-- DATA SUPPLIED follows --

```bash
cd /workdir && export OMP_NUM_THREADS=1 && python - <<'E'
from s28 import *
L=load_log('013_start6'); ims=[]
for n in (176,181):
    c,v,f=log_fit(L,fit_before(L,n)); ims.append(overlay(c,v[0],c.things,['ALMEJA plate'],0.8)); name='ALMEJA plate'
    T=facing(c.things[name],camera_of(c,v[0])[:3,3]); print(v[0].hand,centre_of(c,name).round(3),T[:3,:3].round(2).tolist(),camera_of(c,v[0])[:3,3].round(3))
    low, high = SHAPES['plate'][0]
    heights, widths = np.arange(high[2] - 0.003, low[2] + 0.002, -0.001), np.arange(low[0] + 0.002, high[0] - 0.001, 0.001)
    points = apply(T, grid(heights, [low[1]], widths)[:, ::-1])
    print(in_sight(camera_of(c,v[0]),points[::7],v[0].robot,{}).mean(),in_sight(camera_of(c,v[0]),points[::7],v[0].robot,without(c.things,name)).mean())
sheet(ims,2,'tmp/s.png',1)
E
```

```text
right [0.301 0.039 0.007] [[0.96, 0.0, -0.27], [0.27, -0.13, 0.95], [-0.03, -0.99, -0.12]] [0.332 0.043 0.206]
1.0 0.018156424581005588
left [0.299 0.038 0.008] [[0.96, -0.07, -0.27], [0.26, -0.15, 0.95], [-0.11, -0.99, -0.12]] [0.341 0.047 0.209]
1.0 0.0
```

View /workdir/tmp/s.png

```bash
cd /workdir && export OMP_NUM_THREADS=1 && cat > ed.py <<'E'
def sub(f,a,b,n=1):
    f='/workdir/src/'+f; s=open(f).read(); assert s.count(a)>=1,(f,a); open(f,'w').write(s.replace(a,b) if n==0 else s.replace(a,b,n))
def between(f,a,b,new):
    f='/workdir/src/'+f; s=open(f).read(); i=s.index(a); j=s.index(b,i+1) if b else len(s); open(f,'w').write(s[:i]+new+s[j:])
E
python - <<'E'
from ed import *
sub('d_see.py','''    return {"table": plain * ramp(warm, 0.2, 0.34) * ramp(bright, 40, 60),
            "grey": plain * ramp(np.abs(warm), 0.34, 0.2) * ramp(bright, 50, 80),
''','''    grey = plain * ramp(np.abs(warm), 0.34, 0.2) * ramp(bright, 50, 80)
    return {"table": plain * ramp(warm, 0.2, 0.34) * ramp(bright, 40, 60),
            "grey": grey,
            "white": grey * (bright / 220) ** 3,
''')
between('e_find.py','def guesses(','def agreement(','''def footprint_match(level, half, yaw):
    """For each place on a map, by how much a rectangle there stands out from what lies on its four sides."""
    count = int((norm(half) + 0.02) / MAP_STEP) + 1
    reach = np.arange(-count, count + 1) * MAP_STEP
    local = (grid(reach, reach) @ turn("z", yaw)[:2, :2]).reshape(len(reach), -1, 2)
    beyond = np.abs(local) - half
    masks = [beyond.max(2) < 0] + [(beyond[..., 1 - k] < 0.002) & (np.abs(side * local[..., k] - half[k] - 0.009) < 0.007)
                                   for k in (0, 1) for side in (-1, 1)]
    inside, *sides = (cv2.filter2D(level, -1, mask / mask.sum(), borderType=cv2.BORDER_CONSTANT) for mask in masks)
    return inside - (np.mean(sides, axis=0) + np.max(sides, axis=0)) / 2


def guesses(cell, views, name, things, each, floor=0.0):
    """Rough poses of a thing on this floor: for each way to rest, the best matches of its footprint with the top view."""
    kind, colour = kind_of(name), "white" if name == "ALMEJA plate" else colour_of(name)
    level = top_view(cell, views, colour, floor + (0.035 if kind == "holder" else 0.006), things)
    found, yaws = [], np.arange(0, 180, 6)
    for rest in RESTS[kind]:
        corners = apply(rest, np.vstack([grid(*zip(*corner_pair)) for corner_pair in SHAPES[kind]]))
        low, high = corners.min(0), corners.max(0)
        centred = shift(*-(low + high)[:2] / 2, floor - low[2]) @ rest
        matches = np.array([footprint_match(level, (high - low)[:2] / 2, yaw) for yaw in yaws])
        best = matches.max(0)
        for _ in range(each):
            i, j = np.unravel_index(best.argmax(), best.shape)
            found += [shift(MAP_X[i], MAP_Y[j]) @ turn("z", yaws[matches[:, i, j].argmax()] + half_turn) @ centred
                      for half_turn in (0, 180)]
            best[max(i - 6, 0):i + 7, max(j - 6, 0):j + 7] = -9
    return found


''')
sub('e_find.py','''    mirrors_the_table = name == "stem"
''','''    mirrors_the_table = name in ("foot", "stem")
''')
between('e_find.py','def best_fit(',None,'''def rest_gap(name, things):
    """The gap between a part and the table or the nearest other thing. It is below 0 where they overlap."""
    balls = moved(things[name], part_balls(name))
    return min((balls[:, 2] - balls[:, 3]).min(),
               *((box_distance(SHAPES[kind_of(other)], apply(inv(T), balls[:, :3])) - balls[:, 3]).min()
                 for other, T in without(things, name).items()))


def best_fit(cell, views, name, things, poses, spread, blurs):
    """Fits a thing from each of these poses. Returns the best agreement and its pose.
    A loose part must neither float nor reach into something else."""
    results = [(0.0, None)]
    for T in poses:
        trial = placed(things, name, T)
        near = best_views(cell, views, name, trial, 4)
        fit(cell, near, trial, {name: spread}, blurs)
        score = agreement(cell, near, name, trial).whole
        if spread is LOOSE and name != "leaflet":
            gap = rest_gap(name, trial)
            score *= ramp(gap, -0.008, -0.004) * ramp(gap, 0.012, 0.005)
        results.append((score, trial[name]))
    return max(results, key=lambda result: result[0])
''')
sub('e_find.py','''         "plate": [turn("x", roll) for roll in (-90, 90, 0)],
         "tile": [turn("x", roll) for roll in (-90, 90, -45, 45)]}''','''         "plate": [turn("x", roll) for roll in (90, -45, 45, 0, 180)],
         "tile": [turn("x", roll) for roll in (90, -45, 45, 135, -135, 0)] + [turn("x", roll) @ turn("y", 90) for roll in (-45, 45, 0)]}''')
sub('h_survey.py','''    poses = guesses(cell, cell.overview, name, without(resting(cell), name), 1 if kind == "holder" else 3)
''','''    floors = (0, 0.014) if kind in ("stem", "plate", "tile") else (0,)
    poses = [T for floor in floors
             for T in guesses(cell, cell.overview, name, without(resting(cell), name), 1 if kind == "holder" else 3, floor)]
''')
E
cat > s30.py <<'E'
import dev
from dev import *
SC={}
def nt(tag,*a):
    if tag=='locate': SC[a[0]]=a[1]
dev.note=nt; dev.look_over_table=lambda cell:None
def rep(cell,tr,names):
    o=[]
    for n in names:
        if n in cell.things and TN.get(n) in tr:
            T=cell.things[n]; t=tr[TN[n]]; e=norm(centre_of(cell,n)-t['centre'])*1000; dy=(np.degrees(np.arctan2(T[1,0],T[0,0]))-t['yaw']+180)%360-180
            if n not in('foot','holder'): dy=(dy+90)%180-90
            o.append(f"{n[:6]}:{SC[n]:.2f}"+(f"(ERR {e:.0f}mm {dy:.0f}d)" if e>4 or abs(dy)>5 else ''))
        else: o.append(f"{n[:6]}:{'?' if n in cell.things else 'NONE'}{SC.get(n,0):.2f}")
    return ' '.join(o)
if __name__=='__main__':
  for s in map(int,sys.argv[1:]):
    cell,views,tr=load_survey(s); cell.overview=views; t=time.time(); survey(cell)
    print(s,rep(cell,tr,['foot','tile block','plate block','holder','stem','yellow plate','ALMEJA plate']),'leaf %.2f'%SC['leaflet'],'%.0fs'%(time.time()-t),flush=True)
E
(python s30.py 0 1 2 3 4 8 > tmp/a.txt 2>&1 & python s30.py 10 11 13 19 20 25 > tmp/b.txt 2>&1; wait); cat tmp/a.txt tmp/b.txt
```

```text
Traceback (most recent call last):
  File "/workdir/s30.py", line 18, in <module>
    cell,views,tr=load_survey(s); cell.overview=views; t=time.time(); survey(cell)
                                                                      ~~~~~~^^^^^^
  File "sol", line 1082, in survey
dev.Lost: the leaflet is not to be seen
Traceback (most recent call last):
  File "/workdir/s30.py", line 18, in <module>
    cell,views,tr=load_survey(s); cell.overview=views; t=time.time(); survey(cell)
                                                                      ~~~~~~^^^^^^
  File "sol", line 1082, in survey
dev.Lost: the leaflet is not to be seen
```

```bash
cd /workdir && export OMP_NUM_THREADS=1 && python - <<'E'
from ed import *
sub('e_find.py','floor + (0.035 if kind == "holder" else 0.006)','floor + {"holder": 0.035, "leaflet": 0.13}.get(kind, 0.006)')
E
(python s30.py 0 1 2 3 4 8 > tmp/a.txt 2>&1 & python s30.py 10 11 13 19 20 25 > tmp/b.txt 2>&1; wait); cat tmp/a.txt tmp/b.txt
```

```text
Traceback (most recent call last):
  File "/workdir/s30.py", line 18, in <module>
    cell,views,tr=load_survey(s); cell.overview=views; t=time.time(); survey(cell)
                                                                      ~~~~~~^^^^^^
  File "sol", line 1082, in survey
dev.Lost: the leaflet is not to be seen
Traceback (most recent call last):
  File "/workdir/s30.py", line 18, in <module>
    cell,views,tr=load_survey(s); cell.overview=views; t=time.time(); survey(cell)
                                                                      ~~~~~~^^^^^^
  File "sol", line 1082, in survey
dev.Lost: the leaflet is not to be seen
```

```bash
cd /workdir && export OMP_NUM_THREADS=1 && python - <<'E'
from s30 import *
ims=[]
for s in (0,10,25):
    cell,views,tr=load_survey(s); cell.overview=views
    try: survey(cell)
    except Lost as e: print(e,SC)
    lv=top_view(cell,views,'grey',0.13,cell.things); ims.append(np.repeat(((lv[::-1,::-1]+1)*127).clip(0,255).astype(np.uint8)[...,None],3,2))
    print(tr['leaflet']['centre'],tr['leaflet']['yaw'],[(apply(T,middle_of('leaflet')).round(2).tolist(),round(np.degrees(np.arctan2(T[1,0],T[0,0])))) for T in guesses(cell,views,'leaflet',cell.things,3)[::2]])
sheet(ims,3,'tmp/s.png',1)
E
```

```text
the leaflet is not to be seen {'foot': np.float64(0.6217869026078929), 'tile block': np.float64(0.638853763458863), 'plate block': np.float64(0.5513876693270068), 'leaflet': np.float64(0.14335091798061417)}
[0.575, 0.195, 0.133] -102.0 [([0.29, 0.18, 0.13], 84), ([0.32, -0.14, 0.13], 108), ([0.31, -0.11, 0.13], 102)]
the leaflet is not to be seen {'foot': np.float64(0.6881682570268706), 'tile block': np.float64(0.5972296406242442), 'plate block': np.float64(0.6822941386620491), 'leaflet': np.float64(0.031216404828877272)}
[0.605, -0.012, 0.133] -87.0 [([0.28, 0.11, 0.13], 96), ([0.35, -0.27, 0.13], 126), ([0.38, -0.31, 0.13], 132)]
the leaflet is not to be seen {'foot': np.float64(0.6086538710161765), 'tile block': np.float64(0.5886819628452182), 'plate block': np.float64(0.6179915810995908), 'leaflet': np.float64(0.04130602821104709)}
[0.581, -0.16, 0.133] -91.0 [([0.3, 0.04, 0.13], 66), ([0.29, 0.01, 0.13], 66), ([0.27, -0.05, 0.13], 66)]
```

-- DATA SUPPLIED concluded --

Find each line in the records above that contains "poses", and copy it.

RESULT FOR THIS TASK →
    """Rough poses of a thing on this floor: for each way to rest, the best matches of its footprint with the top view."""
def best_fit(cell, views, name, things, poses, spread, blurs):
    """Fits a thing from each of these poses. Returns the best agreement and its pose.
    for T in poses:
sub('h_survey.py','''    poses = guesses(cell, cell.overview, name, without(resting(cell), name), 1 if kind == "holder" else 3)
    poses = [T for floor in floors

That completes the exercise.